Bridging Disciplines, Generating Solutions

At the BRIDGE Symposium, grad students and postdocs discussed creative bridges across disciplines that could lead to improvements in the economy, environment and people’s lives.

BRIDGE Symposium participants standing at the front of a room

Demonstrating the power of interdisciplinary collaboration, nine pairs of graduate students and postdoctoral researchers from 12 NC State University departments recently presented their strategies for bringing different fields together for research to benefit the economy, the environment and humanity.
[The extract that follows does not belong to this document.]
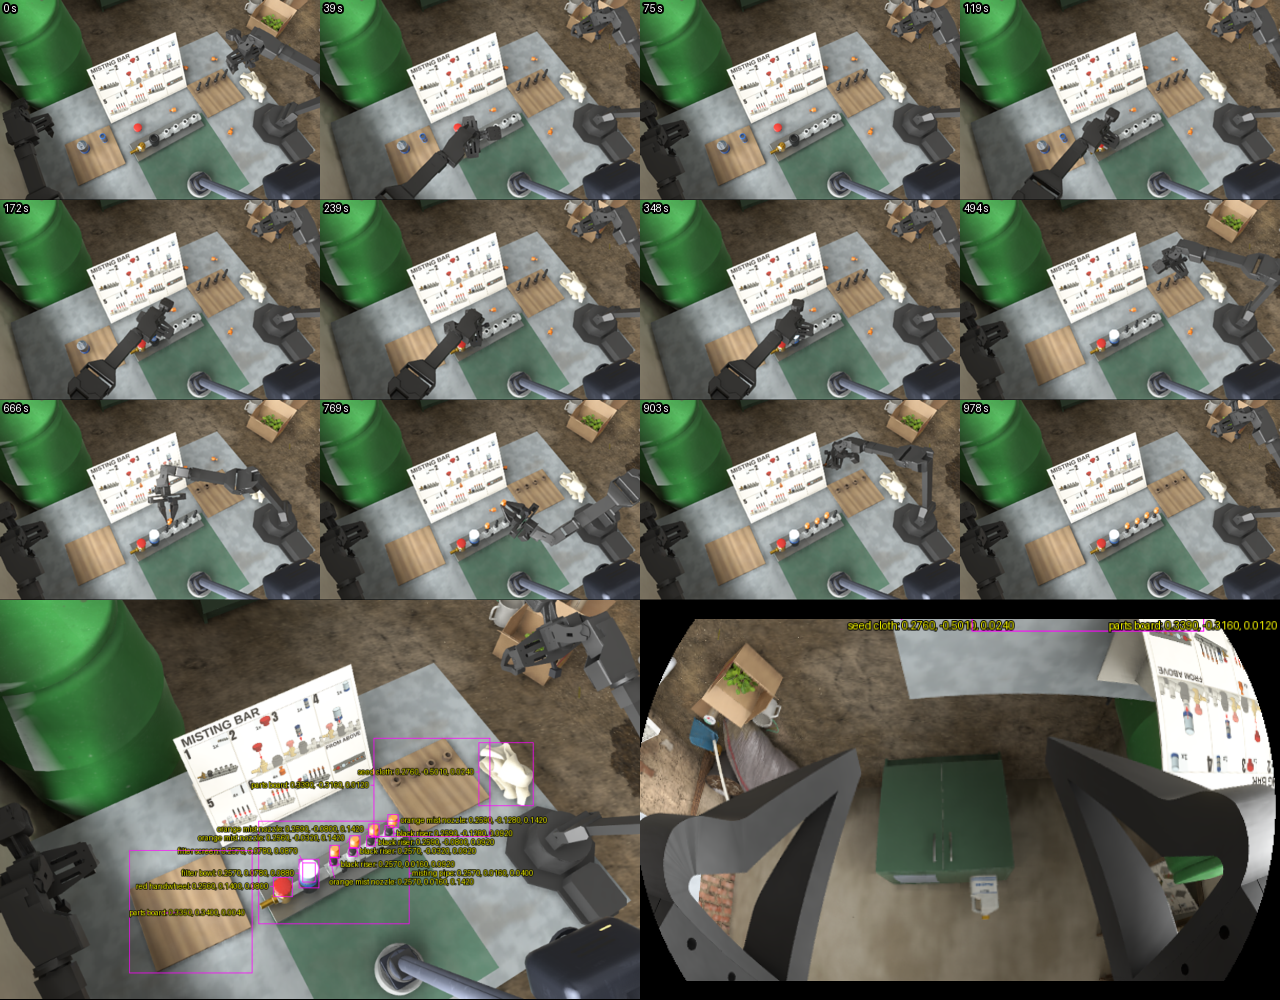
At the first annual N.C. Plant Sciences Initiative’s BRIDGE Symposium, held Feb. 22, students shared projects ranging from using artificial intelligence for improved strawberry production to employing quantum computing for drug discovery.

The participants also had the opportunity to network with each other and with representatives from area companies and from North Carolina Cooperative Extension.

Terri Long, the N.C PSI platform director for and workforce development, said the symposium’s purpose was twofold.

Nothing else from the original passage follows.